Se provate a parlare a un quindicenne di Facebook sicuramente vi riderà in faccia. Il cosiddetto “re” dei social media orami è roba da cinquantenni o giù di lì. Instagram continua invece a essere molto amato da tutti, anche se tra i più giovani è sicuramente TikTok a fare presa insieme a numerose altre app che, ciclicamente, sono di moda in fatto di digitale (nella foto Luciano Spinelli, uno dei più seguiti tiktoker italiani). Tuttavia se oggi vogliamo comprendere i nostri figli, più che studiare il funzionamento degli strumenti digitali che impiegano dovremmo osservare in che modo intrattengono i loro rapporti interpersonali attraverso i media digitali.
I giovani si definiscono con i social
Su questo tema è stato pubblicato quest’anno il sedicesimo rapporto Censis sulla comunicazione, dal titolo I media e la costruzione dell’identità. Tra i dati riportati uno in particolare salta all’occhio: quasi il 10 per cento dei giovani, tra i 14 e i 29 anni, ha affermato che il principale fattore che contribuisce a plasmarne l’identità è costituito dai propri profili social. Se cioè la maggior parte degli intervistati, a tutte le età, definisce se stesso in base all’appartenenza al proprio nucleo familiare, alla nazionalità o a una comunità religiosa, un giovane su 10 spiega invece di identificarsi prima di tutto nella sua controparte virtuale che, giorno dopo giorno, crea a colpi di selfie e video pubblicati. Del resto i “nuovi” social, quelli post-Facebook, non solo più semplici strumenti di comunicazione: sono anche e soprattutto luoghi in cui gli utenti acquisiscono un’identità.
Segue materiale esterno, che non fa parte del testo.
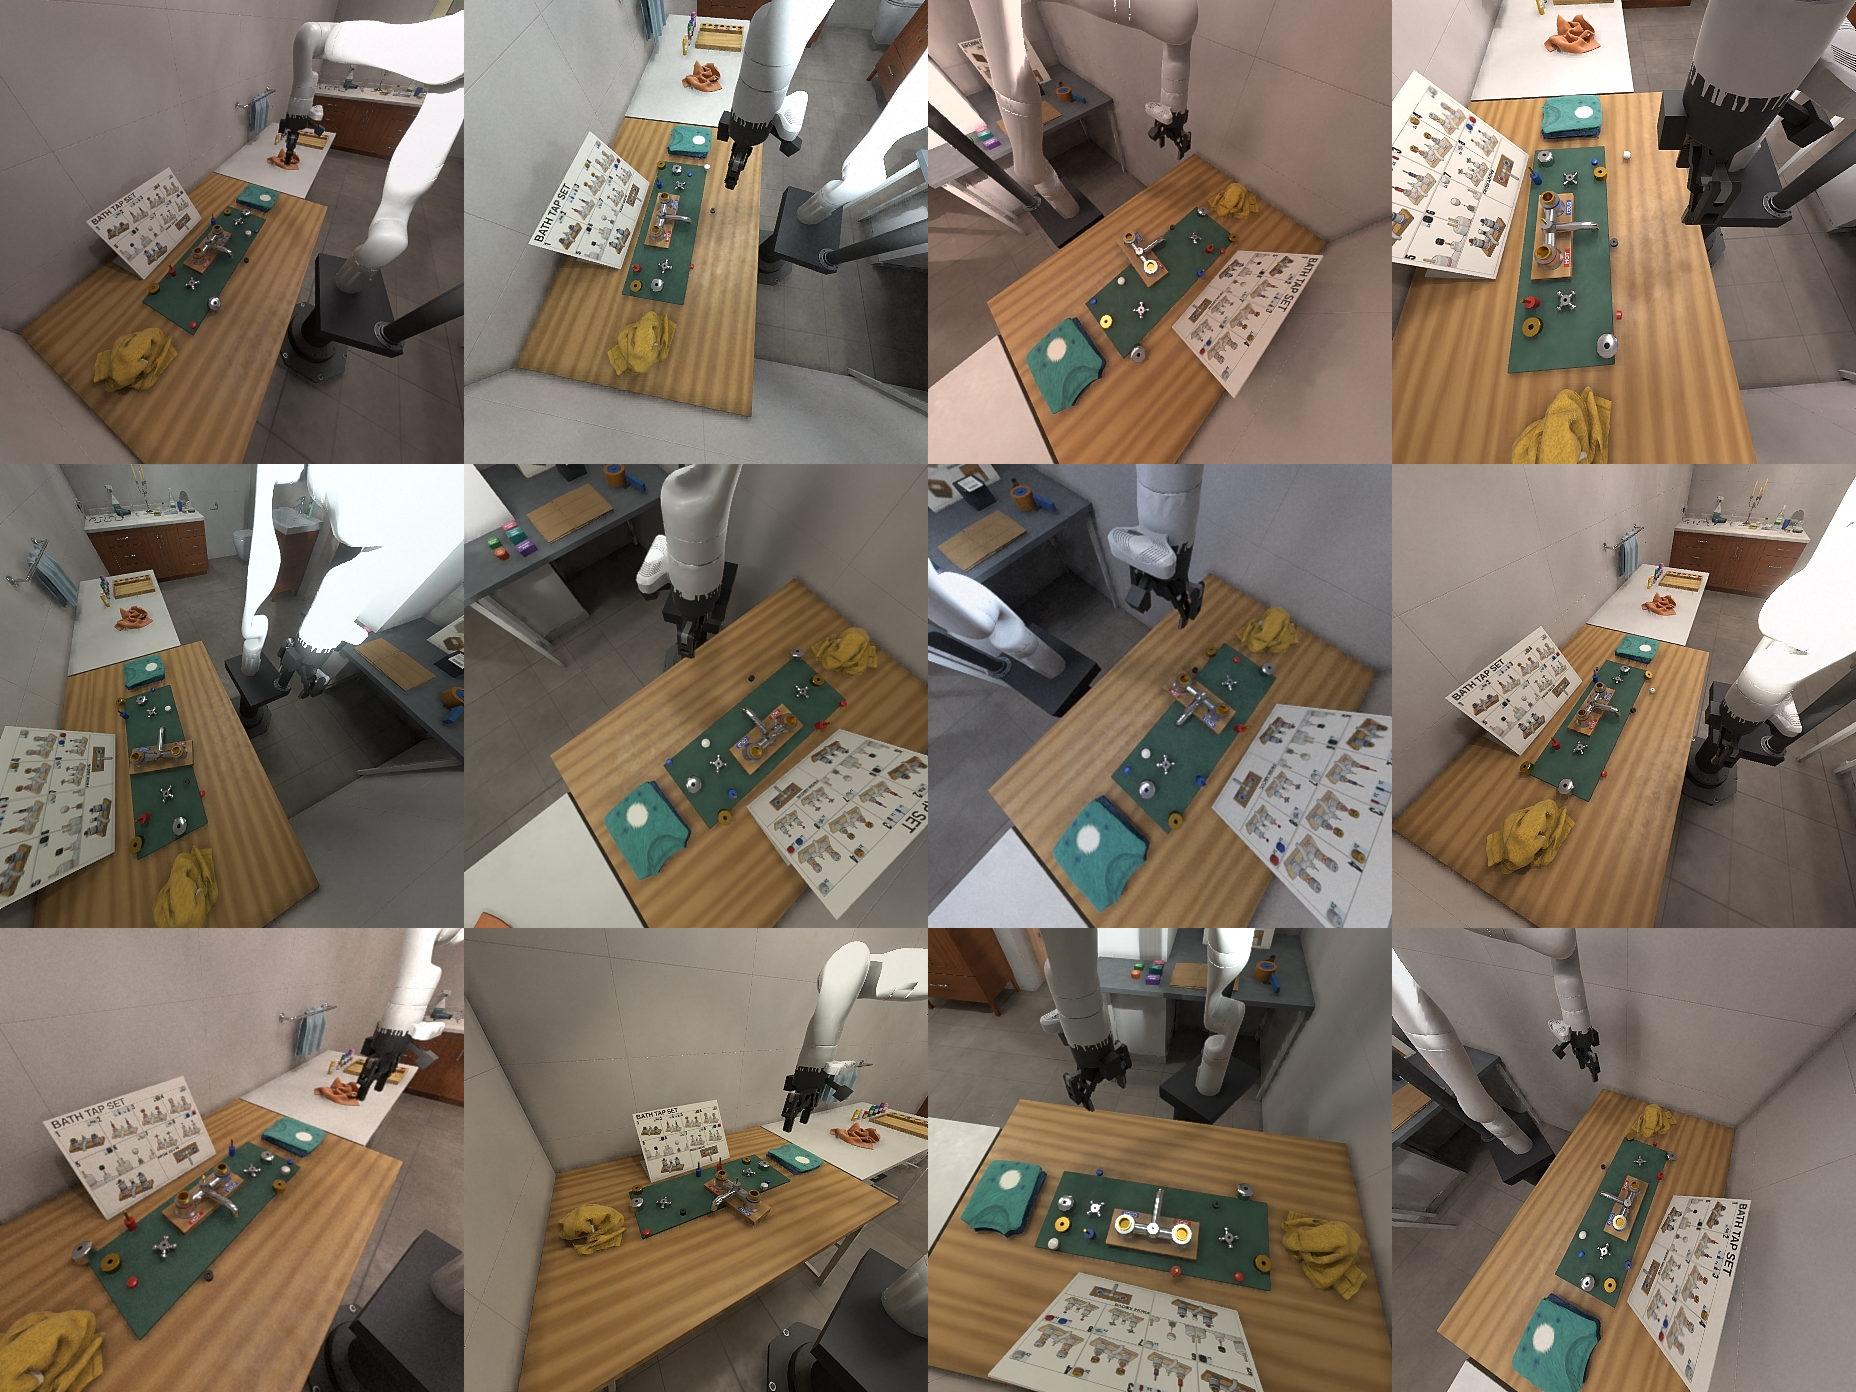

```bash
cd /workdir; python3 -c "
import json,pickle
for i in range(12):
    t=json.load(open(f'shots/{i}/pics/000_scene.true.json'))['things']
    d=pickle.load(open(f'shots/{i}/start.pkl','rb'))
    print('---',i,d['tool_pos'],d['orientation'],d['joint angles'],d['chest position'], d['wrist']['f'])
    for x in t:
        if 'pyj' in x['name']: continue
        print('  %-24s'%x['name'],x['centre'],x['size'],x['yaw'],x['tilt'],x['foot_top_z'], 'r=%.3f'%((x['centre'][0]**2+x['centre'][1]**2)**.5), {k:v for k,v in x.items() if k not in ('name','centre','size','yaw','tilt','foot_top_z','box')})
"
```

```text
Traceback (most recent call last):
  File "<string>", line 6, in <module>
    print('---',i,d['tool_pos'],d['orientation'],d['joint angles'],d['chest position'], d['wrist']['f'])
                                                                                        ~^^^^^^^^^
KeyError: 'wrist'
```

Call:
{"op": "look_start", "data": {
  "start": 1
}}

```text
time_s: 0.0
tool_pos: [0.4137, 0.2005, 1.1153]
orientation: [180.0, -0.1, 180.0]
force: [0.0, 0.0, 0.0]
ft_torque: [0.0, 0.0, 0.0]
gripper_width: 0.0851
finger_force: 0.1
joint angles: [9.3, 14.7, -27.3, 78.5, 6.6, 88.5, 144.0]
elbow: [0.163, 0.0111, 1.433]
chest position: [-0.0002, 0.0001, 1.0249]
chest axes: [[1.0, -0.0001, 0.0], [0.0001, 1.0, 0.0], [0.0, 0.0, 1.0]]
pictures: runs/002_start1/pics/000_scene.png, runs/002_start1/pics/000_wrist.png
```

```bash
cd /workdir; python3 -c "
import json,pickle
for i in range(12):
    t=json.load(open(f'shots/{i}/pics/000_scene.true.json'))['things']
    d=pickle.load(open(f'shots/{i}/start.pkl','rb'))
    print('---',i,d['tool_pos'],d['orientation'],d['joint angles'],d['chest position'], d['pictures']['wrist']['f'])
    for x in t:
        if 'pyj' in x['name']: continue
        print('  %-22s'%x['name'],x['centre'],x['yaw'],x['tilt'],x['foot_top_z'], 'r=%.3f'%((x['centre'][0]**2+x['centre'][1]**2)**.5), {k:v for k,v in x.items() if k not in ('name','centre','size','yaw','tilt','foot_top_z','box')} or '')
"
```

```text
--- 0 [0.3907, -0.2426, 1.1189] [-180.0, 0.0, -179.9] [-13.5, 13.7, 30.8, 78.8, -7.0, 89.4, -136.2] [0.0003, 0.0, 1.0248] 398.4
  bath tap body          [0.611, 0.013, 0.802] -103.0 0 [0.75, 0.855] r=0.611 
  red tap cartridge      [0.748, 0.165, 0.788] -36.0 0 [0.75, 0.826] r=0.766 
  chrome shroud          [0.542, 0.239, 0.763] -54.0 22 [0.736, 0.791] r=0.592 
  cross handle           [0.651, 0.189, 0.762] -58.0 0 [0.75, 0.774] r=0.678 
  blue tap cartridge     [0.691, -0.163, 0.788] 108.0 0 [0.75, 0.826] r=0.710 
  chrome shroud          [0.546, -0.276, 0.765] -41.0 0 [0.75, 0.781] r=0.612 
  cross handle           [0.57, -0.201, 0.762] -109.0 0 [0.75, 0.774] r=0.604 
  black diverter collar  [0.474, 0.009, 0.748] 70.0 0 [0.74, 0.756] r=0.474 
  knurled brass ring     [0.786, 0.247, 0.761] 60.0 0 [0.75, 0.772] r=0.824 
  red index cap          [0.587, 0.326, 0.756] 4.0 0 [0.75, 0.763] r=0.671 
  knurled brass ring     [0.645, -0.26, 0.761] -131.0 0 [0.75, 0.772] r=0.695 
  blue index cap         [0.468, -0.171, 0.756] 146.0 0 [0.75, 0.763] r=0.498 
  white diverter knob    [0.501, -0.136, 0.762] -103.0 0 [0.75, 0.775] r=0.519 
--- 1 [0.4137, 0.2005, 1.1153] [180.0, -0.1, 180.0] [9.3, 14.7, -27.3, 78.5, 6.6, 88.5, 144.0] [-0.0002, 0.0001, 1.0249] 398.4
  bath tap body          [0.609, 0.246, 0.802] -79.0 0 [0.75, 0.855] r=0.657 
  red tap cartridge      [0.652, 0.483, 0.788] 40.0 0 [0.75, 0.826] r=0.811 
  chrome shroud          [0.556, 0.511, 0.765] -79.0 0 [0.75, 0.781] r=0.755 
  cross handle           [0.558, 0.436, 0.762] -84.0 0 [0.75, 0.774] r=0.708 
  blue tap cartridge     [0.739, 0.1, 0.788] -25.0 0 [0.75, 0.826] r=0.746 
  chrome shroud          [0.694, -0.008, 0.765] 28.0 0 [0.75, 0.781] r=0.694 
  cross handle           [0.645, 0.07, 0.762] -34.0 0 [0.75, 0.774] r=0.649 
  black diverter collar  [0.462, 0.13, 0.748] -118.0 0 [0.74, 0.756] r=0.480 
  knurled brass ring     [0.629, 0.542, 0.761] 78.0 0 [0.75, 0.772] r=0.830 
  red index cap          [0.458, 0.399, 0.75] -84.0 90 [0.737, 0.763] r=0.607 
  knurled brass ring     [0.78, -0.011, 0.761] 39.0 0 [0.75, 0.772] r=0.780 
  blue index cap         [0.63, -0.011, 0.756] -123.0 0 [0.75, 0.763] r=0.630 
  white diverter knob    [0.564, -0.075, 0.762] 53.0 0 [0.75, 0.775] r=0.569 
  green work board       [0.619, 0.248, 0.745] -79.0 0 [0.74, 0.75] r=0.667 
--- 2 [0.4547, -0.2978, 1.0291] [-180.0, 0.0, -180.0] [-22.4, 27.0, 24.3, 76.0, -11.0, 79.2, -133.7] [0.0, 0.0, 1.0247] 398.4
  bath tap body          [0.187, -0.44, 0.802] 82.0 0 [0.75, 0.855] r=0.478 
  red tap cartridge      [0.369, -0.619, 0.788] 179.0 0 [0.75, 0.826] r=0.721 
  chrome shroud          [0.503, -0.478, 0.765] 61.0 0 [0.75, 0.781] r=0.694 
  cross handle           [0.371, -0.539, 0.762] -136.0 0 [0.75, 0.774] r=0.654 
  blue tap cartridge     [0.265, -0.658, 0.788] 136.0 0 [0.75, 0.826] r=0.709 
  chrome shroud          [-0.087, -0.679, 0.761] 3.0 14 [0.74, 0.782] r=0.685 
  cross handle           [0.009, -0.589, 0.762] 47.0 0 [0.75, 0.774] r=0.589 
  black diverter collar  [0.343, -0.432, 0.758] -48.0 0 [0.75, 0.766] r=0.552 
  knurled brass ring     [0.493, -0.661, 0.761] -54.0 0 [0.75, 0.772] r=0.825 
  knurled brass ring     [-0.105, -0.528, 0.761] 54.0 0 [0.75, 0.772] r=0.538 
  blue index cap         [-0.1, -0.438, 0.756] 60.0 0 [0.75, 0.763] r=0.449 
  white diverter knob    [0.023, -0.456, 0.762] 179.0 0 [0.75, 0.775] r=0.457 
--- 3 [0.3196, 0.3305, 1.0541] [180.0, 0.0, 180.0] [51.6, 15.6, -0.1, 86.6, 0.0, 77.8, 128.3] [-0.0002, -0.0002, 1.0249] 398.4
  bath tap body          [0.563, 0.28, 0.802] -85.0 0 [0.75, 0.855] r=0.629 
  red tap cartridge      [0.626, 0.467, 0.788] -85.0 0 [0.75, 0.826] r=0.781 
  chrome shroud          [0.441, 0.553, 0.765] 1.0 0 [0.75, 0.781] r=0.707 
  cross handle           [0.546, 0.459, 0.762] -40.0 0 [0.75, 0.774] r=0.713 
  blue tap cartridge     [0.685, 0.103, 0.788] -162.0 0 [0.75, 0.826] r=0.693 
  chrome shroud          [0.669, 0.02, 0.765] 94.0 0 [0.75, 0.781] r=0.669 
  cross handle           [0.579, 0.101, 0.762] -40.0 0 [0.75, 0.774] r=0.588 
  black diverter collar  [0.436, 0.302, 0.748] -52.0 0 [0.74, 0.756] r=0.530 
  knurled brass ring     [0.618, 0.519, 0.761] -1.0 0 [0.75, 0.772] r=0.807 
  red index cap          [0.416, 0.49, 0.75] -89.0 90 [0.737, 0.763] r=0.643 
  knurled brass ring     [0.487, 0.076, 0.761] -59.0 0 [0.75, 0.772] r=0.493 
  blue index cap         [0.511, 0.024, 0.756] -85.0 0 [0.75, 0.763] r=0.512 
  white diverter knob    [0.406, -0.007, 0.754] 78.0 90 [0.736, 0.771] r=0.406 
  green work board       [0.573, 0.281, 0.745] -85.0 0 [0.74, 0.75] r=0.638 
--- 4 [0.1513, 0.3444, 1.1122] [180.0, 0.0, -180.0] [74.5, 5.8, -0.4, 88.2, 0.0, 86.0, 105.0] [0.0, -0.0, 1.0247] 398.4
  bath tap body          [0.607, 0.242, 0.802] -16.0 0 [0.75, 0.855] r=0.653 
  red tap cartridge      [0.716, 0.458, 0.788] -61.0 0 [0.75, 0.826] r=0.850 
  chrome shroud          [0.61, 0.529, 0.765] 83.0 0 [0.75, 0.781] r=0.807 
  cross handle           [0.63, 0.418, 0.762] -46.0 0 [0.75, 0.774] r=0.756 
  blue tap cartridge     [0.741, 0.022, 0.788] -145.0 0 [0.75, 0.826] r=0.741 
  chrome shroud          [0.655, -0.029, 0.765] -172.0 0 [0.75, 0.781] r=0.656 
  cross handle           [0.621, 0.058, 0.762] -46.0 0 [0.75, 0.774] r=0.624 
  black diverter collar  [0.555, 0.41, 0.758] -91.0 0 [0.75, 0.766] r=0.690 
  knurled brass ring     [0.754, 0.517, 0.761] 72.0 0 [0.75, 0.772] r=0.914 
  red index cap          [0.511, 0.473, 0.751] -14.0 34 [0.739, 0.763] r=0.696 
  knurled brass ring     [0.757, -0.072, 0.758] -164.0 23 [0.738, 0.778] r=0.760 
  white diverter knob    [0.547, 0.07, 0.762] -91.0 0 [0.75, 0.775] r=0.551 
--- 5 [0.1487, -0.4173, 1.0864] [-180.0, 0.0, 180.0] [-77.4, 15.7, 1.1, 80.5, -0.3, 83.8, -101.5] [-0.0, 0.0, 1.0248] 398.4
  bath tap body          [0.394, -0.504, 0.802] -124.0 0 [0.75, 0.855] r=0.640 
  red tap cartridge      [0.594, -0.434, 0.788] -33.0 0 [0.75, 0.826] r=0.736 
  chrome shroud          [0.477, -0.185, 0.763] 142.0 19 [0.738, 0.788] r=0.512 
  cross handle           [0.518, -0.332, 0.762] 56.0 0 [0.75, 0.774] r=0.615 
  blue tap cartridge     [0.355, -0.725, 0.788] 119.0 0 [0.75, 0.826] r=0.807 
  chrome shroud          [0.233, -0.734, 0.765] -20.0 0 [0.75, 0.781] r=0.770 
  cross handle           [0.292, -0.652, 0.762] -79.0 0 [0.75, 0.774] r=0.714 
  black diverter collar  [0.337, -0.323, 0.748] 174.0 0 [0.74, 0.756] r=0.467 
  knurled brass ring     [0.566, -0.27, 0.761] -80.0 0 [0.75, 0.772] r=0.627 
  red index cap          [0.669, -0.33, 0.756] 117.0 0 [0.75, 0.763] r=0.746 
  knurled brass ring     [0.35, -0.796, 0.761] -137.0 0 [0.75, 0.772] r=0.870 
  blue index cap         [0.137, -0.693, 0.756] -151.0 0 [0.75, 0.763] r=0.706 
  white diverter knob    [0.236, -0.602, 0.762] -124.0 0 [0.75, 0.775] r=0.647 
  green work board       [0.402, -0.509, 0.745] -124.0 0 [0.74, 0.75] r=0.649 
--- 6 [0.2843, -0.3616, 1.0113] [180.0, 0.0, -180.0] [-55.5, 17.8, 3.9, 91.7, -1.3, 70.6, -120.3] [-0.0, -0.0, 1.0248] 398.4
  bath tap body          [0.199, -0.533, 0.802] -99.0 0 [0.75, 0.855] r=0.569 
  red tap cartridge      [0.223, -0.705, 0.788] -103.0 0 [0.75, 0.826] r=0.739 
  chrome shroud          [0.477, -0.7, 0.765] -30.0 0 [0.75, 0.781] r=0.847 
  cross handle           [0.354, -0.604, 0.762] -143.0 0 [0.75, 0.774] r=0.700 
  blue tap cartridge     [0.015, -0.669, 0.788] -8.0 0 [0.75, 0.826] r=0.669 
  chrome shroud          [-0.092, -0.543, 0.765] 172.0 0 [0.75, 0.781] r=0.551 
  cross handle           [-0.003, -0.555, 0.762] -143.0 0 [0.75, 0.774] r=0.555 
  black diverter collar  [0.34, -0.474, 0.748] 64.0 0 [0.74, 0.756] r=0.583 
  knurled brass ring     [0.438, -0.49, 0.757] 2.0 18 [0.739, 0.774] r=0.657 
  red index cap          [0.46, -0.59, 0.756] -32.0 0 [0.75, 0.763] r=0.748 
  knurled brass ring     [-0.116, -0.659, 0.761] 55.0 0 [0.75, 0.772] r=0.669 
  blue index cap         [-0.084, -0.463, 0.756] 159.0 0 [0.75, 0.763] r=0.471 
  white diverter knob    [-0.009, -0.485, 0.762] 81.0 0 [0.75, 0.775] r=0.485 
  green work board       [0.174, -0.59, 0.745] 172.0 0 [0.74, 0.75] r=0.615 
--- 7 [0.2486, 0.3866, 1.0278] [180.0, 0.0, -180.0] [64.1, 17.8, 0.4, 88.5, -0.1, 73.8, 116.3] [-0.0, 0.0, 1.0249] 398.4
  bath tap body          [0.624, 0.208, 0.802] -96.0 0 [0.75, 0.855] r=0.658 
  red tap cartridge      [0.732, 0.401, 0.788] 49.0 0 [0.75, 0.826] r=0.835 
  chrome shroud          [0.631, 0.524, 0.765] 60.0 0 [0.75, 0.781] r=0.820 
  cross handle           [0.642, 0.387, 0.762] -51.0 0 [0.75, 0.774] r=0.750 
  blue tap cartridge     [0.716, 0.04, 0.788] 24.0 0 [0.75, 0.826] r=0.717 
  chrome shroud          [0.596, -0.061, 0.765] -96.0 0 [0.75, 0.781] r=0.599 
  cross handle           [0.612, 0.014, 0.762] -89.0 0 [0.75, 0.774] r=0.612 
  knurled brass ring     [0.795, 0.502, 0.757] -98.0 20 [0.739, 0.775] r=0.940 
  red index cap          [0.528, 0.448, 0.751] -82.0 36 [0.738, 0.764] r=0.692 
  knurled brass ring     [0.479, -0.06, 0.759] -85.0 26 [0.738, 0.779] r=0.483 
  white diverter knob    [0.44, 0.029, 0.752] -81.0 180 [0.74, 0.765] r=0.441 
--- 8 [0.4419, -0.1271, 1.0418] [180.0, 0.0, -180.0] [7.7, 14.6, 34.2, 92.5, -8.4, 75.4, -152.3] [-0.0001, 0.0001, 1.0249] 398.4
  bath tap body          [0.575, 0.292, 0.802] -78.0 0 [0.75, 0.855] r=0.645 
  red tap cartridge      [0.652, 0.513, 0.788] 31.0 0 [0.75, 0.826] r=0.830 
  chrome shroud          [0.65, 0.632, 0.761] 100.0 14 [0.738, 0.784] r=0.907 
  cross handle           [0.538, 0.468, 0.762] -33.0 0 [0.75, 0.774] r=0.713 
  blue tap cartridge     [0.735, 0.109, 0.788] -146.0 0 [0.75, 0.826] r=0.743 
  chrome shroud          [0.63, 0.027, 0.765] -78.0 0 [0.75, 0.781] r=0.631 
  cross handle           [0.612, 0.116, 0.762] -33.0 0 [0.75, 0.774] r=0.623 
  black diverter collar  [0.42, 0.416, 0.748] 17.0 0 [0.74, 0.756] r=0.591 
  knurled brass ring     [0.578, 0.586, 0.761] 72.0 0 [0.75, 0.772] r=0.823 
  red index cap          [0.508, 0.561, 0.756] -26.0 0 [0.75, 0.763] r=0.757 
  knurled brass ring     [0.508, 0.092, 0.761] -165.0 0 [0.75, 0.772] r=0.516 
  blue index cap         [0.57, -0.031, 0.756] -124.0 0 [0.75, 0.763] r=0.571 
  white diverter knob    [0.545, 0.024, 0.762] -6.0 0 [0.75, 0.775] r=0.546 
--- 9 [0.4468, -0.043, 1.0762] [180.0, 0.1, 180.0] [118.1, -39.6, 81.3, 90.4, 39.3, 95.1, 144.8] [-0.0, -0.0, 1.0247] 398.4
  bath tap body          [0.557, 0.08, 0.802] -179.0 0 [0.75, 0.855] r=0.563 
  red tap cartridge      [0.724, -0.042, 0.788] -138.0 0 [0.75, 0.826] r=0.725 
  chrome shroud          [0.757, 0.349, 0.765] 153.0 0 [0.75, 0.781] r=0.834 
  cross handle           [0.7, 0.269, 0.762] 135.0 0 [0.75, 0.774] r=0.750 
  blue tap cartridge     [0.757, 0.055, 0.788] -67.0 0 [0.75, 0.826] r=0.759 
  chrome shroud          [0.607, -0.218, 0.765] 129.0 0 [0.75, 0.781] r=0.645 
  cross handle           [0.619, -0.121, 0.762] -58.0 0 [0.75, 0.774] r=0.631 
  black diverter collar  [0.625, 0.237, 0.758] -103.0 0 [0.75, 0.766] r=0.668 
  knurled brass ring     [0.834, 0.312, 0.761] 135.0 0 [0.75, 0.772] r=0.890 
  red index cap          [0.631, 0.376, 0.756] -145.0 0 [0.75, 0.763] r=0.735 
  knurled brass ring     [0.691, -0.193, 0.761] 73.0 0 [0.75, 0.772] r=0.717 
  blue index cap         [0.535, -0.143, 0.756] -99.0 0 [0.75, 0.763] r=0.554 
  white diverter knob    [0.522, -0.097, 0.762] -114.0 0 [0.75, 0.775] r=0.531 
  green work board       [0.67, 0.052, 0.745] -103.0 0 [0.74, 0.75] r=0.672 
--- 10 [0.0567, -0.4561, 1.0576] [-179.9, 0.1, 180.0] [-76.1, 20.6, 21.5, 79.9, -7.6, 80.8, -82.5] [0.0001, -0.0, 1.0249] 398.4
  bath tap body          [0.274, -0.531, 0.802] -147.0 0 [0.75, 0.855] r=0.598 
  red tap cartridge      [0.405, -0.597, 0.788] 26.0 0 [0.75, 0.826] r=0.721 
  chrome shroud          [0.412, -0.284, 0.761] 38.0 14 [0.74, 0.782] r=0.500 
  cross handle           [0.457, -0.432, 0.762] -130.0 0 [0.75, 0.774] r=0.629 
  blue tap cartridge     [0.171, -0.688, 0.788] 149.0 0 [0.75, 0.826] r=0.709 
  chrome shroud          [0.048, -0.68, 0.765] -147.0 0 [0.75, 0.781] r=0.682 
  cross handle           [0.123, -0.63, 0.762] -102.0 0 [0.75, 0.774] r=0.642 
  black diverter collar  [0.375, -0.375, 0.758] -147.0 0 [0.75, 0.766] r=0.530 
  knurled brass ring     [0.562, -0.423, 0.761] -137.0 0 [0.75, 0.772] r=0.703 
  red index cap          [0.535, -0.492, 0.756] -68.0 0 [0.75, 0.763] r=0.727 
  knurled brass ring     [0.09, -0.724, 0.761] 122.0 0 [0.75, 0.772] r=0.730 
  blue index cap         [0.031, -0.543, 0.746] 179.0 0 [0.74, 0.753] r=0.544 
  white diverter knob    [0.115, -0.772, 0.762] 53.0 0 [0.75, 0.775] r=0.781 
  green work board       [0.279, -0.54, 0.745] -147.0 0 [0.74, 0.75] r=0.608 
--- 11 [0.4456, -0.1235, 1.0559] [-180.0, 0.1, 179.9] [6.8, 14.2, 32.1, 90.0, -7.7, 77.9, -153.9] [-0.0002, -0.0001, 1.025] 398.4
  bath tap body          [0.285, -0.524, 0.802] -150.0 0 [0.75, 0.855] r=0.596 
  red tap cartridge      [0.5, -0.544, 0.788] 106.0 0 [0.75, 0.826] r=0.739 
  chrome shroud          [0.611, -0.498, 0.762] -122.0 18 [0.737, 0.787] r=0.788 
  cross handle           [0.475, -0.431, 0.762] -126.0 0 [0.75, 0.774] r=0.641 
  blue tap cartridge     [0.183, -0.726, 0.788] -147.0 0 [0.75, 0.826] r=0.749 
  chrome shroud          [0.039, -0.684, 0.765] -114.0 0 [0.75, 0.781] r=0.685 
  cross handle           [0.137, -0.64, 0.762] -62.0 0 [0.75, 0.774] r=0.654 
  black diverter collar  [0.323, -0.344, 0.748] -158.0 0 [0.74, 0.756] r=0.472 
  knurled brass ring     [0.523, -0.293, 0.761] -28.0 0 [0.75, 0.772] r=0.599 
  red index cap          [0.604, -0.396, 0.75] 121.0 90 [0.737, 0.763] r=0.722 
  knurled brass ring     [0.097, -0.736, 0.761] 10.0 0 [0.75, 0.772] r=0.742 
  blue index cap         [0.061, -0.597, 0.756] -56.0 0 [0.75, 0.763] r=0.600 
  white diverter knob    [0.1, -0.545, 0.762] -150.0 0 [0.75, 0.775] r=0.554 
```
L’era dei video (lunghi e brevi)
In particolare con il passaggio dalla vecchia generazione di social alle stories di Instagram e a TikTok emerge come ad avere un ruolo sempre più centrale sono immagini, selfie ma, soprattutto, video. Del resto la rete oggi è fatta soprattutto di filmati: videocorsi di formazione, tutorial su YouTube oltre appunto a stories e contenuti TikTok. Superati i brevi post di Facebook, i giovanissimi raccontano dunque se stessi quasi solo con quest’ultimo formato digitale. Lo sanno bene le aziende che impiegano questo strumento per comunicare proprio con loro: i contenuti video sono infatti i più coinvolgenti e appassionanti, oggi. Secondo uno studio condotto dalla multinazionale delle telecomunicazioni Cisco, entro due anni l’82 per cento di tutti i contenuti online sarà costituito da filmati.
Le relazioni online
Proprio i video, insieme alle foto, hanno un peso sul piano identitario e psicologico. «I social media», mi ha spiegato Stefania Leone, sociologa e coordinatrice dell’Osservatorio comunicazione partecipazione culture giovanili all’Università degli studi di Salerno, «concorrono in modo significativo a esprimere l’identità sociale, ossia quella legata al rapporto con gli altri». Per i giovanissimi utenti di Instagram e TikTok, in particolare, il digitale e la vita reale sono uno spazio unico: comunicare in presenza oppure su FaceTime o tramite un video è per loro pressoché la stessa cosa. «Certo la loro identità si mostra attraverso i social ma si modella, come nella vita reale, per mezzo delle relazioni con gli altri», prosegue la studiosa. Le immagini e i video di sé con cui i giovanissimi si raccontano nascono sempre, infatti, da un’interazione: dall’imitazione o dal semplice confronto con quello che fanno gli altri.
Il rischio di mettersi in vetrina
C’è però un aspetto negativo: l’identità che i giovani lasciano emergere dai loro profili social, complici proprio video e selfie, rischia di essere “vetrinizzata”, come dicono i sociologi: in pratica, un “io” ideale plasmato sulle aspettative altrui. Diversi psicologi hanno collegato questo fenomeno a un’impennata di atteggiamenti narcisistici e patologici. Del resto può anche dar luogo a quella condizione, descritta per la prima volta nel 2013 da Andrew Przybylski dell’Università di Oxford (Regno Unito), definita come fomo (dall’inglese fear of missing out, ovvero “paura di perdersi qualcosa”). «Il seguito di follower si accompagna alla ricerca di consenso, con i rischi che ne conseguono considerando la scarsa possibilità di controllo di questi spazi virtuali», aggiunge Leone. Del resto è stato riscontrato che circa 5 adolescenti su 10 percepiscono come normale la condivisione non solo di tutto ciò che fanno, ma anche di foto che ritraggono momenti della propria intimità. Ma questo non è sempre sano.